Investing in Post-Brexit Europe

08/23/2016 10:00 am EST

Focus: STOCKS

Yiannis Mostrous

Editor, The Capitalist Times

By and large, equity indexes have treated the UK’s vote to exit the EU as a non-event; however, investors should remain cautious and allocate their capital selectively, explains Yiannis Mostrous, editor of Capitalist Times.

The lackluster economic recovery means that Uncertainty about the political and economic consequences of the UK exiting the EU likewise ratchets up the risk over the next few years.

In the UK, investors should continue to favor companies that generate a significant proportion of their revenue outside Britain and stand to benefit from further weakness in the pound.
Deutsche X-trackers MSCI United Kingdom Hedged Equity (DBUK) is perhaps the easiest way for investors to pursue this strategy.

This investment vehicle provides exposure to UK equities while mitigating the effect of fluctuations in the US dollar-British pound exchange rate.

The fund distributes its net realized gains, if there are any, to shareholders every six months. Deutsche X-trackers MSCI United Kingdom Hedged Equity rates a buy up to $25 per share.

ING Groep (ING), and Siemens (Frankfurt: SIE) remain our favorite Continental stocks.

ING has almost completed a comprehensive restructuring that aims to simplify its operations and refocus on the company’s core strengths.

The most significant portion of this process involves the divestment of the company’s insurance business and the consequent distribution of its value to shareholders.
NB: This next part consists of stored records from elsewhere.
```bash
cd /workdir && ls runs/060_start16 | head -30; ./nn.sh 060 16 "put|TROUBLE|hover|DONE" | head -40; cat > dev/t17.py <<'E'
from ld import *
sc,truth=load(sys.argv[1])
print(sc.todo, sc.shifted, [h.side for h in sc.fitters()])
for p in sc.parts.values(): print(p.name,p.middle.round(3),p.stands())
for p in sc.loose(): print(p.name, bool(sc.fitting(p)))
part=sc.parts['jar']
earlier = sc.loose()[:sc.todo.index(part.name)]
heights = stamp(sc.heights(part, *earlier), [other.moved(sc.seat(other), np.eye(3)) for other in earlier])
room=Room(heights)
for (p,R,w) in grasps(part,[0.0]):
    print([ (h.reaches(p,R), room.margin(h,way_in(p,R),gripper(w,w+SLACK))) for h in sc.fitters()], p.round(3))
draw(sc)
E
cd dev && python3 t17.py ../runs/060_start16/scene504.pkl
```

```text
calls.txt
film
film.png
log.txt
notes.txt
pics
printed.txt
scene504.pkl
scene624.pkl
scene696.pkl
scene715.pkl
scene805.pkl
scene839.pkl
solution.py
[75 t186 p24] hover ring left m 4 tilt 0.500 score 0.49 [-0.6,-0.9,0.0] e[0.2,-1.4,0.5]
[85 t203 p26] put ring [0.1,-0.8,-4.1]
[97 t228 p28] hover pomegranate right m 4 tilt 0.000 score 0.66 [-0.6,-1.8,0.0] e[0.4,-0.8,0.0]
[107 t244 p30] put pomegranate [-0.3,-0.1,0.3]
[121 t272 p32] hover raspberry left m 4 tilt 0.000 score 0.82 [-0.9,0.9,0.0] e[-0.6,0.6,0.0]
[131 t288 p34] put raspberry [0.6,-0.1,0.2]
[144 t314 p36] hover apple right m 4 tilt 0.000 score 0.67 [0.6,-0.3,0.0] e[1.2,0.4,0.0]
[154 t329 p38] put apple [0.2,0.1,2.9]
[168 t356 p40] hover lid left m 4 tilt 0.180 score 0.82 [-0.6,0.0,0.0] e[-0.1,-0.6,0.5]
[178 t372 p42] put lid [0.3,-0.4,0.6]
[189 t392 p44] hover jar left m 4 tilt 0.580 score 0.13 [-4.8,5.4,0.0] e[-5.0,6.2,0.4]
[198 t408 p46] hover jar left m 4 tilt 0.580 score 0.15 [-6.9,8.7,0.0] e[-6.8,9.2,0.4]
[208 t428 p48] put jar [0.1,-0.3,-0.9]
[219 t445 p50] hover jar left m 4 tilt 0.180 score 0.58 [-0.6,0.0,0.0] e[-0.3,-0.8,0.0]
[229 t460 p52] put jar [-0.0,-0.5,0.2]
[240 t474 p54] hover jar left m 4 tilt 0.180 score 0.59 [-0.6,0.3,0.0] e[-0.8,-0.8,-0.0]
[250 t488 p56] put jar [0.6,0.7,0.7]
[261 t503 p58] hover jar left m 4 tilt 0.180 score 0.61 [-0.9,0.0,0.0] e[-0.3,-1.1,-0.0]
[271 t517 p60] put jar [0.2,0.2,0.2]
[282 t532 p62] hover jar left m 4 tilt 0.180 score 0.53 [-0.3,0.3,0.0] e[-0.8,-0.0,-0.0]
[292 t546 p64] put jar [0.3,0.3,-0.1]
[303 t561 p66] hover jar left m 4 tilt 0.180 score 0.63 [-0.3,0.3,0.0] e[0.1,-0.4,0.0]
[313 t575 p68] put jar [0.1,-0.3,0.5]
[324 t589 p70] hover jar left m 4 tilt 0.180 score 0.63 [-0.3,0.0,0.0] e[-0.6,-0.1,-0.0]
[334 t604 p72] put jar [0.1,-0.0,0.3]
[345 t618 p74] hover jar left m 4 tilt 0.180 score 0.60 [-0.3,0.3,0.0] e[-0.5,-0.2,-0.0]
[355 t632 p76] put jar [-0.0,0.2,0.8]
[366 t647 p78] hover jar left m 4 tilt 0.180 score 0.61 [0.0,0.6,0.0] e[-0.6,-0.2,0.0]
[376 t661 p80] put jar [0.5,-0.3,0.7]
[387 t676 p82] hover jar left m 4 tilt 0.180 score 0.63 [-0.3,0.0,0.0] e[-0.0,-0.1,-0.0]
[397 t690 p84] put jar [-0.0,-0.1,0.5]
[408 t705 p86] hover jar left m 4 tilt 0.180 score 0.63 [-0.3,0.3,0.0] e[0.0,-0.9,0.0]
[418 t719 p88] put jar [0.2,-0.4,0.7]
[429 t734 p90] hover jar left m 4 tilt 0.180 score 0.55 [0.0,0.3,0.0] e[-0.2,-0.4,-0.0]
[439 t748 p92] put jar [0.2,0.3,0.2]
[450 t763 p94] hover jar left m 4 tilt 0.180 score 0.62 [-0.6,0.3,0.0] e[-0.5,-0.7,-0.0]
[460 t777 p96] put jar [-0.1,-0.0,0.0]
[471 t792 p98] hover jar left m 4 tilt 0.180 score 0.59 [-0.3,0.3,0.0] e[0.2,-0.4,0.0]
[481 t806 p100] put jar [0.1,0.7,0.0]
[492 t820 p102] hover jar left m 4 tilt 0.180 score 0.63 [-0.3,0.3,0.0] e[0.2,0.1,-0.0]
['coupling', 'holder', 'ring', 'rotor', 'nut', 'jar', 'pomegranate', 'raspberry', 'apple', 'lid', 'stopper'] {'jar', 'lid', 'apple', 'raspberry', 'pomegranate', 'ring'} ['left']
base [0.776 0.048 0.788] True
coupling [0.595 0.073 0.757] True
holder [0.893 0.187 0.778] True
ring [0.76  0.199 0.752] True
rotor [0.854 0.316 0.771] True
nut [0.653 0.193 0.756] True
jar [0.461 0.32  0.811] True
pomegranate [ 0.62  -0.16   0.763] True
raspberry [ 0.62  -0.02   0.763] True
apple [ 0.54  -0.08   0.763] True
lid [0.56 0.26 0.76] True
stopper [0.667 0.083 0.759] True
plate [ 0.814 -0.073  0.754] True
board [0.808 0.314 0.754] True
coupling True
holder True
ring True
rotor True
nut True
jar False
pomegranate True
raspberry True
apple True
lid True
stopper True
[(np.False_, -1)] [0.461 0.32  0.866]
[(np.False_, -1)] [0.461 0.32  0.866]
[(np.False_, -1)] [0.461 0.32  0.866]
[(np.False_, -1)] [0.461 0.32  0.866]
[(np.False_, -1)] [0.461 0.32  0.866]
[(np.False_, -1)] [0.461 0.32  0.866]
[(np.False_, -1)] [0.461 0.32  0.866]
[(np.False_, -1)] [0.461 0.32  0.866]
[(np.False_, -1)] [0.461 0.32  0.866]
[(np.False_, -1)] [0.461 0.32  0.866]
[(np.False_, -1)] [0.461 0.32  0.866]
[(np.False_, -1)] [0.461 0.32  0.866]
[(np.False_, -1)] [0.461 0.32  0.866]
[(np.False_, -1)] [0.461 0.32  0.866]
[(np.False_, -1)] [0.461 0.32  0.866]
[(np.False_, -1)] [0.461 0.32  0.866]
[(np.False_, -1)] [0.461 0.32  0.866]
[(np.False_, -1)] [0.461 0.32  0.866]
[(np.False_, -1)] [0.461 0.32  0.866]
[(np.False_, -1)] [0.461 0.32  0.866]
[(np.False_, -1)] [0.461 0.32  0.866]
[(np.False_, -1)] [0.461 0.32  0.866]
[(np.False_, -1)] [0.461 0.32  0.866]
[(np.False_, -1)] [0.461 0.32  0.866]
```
ING boasts a solid capital position and a well-diversified retail and commercial banking franchise in key European markets.

The stock also sports a dividend yield of 8.6 percent, more than 40 percent higher than the average for Continental banks. ING Groep’s American depositary receipt (ADR) rates a buy up to $15.

Siemens (Frankfurt: SIE) is one of the world’s largest industrial conglomerates. It focuses on power generation, health care, industrials, and infrastructure.

Despite the fragile global economy, the company continues to report solid revenue growth, primarily because of strength in its electricity and wind-power business lines.

Siemens has also started to benefit from ongoing efforts to reduce costs, a push that should help to bolster its margins.We like the stock as a long-term holding because of management’s commitment to returning capital to shareholders.

Yielding 3.6 percent, Siemens’ locally traded shares rate a buy up to EUR100. Investors should consider easing into this position to take advantage of any future pullbacks.